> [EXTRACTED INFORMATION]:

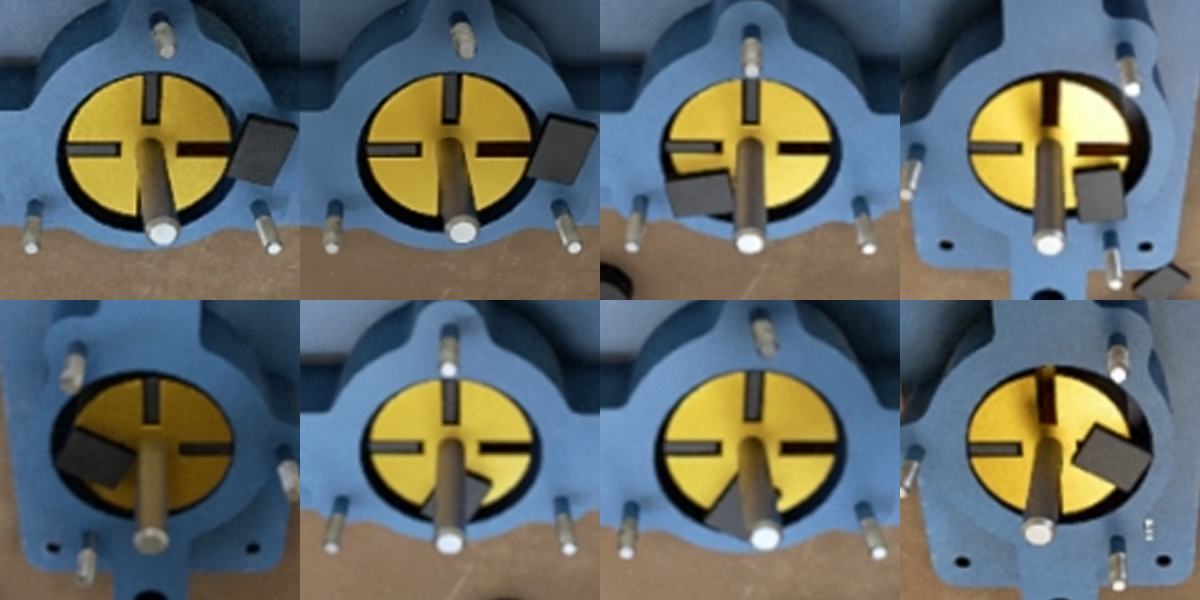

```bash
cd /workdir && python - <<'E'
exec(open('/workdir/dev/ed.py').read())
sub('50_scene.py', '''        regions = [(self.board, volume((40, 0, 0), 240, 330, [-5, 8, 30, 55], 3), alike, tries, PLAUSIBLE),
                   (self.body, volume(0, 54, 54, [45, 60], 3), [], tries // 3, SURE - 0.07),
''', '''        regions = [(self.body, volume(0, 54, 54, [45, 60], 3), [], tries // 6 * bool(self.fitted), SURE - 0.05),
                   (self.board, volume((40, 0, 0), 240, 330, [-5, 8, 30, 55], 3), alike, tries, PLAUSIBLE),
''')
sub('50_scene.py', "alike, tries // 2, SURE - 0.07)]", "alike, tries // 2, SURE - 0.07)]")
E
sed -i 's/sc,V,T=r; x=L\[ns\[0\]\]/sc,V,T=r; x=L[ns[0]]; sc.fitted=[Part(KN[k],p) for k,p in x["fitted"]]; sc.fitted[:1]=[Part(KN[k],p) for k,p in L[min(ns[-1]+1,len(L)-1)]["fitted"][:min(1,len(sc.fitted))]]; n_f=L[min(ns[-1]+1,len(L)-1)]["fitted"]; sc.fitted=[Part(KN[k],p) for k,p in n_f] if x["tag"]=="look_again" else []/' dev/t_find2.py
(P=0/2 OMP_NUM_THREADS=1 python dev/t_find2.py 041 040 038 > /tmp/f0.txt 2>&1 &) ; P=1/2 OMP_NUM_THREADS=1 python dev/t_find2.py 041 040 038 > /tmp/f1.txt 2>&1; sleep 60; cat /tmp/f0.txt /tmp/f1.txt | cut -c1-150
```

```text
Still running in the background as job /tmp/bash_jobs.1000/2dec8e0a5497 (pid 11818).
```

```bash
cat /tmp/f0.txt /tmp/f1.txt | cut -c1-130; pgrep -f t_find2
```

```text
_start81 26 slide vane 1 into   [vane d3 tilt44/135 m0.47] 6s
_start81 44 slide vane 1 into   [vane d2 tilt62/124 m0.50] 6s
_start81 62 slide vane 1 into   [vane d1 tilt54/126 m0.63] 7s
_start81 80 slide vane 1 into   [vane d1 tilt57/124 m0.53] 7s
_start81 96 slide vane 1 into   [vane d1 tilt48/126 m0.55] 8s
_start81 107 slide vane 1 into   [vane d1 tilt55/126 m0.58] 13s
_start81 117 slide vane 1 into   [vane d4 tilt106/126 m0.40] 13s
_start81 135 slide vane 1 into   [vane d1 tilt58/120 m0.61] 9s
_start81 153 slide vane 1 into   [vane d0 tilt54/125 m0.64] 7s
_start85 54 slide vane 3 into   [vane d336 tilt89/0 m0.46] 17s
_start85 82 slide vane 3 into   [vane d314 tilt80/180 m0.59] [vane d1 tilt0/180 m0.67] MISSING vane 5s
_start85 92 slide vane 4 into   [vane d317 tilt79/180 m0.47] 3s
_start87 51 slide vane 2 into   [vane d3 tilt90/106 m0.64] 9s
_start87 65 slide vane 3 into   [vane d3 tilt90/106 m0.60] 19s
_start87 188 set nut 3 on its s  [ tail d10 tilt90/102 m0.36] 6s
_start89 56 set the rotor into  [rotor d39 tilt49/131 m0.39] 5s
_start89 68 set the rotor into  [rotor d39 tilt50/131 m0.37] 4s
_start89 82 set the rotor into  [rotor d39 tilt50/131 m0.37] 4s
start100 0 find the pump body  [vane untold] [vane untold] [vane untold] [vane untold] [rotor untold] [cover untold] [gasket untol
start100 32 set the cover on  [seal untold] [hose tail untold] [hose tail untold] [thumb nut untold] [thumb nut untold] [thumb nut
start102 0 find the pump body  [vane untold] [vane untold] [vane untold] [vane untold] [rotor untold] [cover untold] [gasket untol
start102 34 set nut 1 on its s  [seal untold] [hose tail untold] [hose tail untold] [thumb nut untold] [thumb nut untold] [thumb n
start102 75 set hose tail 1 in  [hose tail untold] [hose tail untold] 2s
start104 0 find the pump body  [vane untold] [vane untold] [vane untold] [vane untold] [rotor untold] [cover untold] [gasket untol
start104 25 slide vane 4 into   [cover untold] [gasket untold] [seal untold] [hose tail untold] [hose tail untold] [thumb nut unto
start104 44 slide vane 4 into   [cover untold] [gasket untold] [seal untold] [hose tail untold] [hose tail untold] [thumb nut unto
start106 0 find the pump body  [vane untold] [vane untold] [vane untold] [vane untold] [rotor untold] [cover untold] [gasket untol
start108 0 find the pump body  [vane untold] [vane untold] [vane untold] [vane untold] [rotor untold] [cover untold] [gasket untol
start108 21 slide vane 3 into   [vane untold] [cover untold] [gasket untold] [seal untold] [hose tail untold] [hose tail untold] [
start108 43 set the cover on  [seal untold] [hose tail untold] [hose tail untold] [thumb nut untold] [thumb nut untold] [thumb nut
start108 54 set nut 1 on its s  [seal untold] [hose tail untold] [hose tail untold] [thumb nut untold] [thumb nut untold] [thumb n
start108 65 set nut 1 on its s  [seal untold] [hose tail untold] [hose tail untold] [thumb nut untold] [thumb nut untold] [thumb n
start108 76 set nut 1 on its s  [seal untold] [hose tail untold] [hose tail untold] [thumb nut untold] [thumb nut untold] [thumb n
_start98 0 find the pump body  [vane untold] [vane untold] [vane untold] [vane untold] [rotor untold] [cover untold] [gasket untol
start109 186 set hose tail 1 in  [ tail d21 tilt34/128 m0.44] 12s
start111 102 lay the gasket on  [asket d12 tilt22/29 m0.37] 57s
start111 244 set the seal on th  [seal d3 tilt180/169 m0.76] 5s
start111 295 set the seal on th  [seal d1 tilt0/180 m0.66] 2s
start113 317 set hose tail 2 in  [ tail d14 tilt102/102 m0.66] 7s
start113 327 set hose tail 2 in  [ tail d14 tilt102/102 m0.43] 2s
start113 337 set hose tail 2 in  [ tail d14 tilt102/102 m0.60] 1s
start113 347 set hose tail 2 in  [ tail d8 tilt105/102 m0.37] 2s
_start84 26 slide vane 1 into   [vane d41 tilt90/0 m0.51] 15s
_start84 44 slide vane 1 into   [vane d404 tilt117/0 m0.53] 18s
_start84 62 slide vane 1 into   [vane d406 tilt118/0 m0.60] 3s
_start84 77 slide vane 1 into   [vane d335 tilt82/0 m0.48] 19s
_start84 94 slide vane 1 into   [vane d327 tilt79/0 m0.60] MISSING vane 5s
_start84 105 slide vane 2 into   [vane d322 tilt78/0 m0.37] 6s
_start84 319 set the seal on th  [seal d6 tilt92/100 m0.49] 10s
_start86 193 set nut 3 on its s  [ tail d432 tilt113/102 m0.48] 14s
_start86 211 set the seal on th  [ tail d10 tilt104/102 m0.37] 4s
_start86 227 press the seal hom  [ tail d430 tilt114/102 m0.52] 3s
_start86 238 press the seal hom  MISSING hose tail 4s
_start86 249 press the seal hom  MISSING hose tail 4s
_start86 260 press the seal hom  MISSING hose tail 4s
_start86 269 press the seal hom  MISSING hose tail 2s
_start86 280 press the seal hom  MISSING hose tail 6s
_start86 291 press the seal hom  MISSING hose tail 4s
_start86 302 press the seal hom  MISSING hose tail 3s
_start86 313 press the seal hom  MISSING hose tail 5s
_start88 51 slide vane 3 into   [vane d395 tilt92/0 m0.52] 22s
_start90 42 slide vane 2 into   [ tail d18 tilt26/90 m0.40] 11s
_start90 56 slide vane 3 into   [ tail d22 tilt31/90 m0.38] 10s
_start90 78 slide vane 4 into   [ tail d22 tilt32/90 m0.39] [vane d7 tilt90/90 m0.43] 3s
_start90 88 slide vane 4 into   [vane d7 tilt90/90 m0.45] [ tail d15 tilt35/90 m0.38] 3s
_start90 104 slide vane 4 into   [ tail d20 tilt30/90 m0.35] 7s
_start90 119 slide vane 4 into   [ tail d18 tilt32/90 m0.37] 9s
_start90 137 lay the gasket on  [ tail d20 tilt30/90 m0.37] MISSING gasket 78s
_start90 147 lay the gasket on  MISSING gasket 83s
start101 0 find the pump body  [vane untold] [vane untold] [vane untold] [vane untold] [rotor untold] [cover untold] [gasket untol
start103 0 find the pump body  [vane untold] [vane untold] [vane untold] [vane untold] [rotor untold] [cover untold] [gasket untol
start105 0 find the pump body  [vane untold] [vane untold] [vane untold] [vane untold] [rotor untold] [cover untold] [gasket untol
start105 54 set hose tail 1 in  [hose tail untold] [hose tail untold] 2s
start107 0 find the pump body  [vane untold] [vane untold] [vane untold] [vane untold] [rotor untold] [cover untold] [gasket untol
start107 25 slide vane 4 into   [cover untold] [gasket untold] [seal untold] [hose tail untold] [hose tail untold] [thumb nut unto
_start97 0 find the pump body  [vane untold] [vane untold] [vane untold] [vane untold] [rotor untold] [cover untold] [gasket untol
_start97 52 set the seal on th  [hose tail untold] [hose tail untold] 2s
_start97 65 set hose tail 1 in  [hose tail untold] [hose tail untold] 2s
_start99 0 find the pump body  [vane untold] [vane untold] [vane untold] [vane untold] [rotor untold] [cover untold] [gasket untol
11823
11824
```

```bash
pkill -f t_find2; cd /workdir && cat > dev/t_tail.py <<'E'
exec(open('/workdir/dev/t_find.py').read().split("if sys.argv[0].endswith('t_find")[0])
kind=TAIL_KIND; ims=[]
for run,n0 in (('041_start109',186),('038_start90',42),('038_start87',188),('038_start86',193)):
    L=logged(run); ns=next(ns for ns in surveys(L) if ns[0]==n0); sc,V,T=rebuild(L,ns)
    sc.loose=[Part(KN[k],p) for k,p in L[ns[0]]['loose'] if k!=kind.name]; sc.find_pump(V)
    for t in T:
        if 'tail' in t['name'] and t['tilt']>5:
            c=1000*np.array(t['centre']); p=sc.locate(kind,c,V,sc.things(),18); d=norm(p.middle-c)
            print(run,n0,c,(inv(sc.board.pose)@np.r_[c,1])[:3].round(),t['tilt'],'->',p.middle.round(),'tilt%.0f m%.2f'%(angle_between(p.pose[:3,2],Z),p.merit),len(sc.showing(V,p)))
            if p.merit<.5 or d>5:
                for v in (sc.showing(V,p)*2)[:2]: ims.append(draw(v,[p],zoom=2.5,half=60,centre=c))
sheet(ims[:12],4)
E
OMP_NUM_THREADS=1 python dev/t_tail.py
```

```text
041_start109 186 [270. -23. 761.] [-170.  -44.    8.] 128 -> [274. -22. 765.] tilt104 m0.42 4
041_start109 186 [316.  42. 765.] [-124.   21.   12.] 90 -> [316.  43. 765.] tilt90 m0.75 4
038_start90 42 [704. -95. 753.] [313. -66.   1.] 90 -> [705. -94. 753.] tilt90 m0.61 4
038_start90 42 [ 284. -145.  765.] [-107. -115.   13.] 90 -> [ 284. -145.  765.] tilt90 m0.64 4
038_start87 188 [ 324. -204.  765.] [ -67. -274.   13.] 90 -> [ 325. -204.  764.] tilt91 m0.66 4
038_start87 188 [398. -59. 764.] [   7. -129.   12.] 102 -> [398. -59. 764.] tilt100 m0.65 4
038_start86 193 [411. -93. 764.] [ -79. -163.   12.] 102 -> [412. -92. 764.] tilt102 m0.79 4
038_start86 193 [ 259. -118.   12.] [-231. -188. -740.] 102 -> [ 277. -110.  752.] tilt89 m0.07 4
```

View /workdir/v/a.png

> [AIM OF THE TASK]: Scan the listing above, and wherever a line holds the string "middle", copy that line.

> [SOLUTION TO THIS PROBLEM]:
            c=1000*np.array(t['centre']); p=sc.locate(kind,c,V,sc.things(),18); d=norm(p.middle-c)
            print(run,n0,c,(inv(sc.board.pose)@np.r_[c,1])[:3].round(),t['tilt'],'->',p.middle.round(),'tilt%.0f m%.2f'%(angle_between(p.pose[:3,2],Z),p.merit),len(sc.showing(V,p)))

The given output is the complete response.